At the same time as I was encountering God, my husband was wrestling with different issues. He was really intrigued with this new expression of church; one that he hadn’t seen before. How different it felt, how people were expressing a really intimate relationship with Jesus. But he had hang-ups with the idea of going to a happy-clappy church and it all being a bit full-on. We wanted to feel we could dip our toes in and then run away if we didn’t like it.

For me it was more of an emotional experience, which then became cerebral later. But for him, he’s much more in his head; he needed to understand it and intellectualise it first. He went on the Alpha course and got a lot from that.

In the light

We had been going to church for a month when my dad was diagnosed with terminal cancer. I really believe that God took me by the hand and brought me to the space I needed to be in before I heard that news. If we had started going to church after that point, I would have felt that I was grasping for something, looking for a crutch to get through difficult times, but God revealed himself first and so instead I was able to process what was happening.

Even now, with my dad being unwell, I feel really blessed. I used to feel anxiety the whole time. I probably wouldn’t have called it that, but I used to worry all the time about everything. But through prayer and worship I just don’t feel that way any more. I know that God knows all of the good and bad in me and loves me anyway, and because I know I’m not on my own, that anxiety has gone. I feel much more able to approach everything.

My relationship with my husband is better too. We communicate more effectively and my husband sees life through a different lens. I genuinely think him coming to faith has put a new filter over his eyes. He is so much more compassionate and kind to everyone.

In the past when a friend would ask for advice about a situation where they had been wronged by someone, my natural inclination would be to say: “Don’t let them get away with that!” But now my advice is to feel love and compassion for that person. I remember reading a passage in John about being in the light and it really resonated with me. If you engage with those dark thoughts, those evil thoughts, it takes you into the darkness and, actually, it’s about keeping yourself in the light.
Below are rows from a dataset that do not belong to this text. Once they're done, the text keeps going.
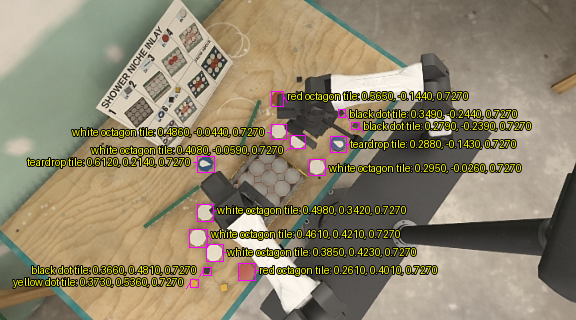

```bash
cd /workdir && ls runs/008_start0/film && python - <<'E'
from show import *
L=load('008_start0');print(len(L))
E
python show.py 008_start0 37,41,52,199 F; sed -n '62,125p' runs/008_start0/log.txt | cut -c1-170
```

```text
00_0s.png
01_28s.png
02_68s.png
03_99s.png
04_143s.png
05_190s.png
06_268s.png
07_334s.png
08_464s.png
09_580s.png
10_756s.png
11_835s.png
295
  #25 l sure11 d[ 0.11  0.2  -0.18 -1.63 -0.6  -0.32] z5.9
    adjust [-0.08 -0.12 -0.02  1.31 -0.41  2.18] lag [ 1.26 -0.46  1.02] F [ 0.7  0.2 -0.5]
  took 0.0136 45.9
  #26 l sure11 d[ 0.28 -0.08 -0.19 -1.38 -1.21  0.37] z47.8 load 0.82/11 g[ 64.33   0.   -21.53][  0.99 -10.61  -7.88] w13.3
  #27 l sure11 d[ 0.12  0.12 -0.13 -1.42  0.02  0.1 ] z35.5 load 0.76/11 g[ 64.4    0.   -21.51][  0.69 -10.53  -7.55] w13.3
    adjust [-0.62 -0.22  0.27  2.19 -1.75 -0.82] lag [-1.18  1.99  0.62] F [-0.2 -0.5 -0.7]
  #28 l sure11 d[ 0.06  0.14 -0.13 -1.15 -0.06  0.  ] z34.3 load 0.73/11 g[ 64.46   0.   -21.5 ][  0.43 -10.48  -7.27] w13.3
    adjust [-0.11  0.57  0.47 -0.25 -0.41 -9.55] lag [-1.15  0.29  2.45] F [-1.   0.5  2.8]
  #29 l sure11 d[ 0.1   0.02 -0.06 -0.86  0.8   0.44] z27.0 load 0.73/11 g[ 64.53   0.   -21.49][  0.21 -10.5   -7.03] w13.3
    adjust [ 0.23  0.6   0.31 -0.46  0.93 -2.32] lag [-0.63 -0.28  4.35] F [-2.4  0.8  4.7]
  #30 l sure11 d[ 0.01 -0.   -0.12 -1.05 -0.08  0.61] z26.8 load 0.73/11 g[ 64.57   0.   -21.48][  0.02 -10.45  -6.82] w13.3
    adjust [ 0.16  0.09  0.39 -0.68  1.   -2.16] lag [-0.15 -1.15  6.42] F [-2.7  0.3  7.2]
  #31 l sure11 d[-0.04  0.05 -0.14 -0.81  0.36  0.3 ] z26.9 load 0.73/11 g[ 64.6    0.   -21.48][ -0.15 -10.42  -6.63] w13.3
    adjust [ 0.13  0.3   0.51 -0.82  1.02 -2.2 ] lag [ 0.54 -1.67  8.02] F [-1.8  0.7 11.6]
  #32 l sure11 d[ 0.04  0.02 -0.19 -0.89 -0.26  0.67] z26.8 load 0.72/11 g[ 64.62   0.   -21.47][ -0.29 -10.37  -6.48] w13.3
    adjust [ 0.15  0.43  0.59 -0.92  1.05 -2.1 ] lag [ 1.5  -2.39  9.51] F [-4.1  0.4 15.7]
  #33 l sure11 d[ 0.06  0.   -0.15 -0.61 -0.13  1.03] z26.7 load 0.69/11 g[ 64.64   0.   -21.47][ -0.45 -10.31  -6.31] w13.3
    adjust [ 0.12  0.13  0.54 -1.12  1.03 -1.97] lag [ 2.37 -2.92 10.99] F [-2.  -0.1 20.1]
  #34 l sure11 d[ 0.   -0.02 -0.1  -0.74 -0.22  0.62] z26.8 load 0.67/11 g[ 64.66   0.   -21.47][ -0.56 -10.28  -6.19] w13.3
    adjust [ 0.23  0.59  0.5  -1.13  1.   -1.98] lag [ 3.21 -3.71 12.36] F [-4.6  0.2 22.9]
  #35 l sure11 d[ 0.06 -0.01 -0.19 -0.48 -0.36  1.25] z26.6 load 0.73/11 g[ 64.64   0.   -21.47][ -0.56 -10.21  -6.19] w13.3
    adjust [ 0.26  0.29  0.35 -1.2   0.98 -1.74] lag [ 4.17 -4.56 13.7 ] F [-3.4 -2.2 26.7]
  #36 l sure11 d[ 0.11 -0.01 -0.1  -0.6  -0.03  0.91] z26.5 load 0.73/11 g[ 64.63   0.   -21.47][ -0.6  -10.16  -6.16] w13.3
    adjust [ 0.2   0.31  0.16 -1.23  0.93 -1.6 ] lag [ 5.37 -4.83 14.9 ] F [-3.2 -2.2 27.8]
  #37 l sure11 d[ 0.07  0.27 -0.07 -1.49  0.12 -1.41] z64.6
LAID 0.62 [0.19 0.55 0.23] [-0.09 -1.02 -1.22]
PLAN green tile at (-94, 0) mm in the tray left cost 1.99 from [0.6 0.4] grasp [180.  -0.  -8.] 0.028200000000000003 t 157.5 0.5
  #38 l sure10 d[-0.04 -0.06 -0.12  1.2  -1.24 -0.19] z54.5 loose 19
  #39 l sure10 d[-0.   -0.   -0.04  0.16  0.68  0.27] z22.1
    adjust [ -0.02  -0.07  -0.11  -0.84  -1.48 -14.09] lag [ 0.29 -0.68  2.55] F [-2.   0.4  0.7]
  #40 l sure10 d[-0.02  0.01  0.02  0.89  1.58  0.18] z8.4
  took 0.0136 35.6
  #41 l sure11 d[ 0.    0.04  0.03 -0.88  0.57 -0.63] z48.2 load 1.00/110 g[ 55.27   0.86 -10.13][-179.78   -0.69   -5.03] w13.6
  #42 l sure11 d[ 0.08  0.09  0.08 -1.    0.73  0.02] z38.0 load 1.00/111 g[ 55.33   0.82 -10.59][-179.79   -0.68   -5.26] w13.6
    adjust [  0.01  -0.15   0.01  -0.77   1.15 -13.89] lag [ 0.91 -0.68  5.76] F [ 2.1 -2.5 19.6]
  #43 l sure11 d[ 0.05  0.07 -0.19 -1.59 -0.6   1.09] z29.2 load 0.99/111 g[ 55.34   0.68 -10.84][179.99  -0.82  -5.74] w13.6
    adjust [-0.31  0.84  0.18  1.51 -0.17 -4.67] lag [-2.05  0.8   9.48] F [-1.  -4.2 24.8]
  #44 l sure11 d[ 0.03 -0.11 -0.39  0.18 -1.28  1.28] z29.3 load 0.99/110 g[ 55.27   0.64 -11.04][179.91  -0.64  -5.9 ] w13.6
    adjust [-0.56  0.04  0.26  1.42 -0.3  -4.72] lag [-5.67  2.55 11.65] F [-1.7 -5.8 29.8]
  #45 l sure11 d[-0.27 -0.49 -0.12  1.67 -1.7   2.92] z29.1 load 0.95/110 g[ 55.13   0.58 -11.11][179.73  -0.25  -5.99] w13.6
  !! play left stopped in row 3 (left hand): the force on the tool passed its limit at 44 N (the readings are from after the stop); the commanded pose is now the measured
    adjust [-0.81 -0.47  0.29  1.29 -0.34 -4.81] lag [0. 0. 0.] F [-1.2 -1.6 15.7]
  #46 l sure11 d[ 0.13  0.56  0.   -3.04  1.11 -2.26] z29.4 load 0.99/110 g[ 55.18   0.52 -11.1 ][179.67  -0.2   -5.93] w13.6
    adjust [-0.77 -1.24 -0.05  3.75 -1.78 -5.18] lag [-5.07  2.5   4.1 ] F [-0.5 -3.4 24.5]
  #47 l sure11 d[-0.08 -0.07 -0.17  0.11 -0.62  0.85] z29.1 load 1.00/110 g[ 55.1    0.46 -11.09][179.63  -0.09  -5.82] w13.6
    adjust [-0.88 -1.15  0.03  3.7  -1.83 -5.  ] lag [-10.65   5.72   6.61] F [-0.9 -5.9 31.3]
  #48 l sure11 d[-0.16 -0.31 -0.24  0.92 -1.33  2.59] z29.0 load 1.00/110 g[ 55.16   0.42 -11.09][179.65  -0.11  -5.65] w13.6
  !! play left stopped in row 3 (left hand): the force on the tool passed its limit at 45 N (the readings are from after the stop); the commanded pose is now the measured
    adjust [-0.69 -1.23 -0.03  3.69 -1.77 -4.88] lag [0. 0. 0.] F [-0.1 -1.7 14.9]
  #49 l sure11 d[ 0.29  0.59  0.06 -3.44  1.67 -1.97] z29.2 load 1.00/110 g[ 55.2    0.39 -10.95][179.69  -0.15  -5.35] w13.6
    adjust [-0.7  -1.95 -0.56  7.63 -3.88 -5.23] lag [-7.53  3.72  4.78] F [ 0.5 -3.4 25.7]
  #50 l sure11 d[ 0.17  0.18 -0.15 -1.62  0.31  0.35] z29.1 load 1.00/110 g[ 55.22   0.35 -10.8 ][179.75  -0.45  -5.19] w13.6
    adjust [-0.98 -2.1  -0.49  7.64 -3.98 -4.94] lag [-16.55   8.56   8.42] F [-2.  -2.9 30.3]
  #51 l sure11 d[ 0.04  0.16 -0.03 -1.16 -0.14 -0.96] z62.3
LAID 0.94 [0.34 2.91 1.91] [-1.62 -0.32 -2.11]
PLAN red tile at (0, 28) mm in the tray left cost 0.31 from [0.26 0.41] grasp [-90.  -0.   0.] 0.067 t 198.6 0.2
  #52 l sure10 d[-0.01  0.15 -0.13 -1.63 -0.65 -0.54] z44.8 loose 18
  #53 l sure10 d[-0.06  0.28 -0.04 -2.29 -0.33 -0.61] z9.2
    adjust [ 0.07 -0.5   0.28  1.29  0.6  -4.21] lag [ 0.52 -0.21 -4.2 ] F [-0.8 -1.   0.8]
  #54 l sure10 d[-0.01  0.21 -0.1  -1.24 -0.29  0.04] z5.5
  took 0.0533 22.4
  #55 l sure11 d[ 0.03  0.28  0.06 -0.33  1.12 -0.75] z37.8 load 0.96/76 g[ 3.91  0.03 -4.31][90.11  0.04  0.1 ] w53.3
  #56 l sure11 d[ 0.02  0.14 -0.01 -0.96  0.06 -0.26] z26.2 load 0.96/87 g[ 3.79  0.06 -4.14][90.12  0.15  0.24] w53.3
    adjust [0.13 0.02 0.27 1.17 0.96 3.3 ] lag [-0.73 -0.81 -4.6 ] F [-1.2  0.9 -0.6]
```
I have been so blessed by meeting with people from church during the week. We read a passage from the Bible and then somehow it pops into my head at just the right moment. There have been so many examples of that. I’ve come to realise it’s a living, breathing word.

I know that this is just the beginning of our journey and the hard work of figuring everything out starts now. I knew I was lucky before, but that all pales into the shadows in comparison to feeling held by God. I feel so blessed now. Life is so much better when God is involved.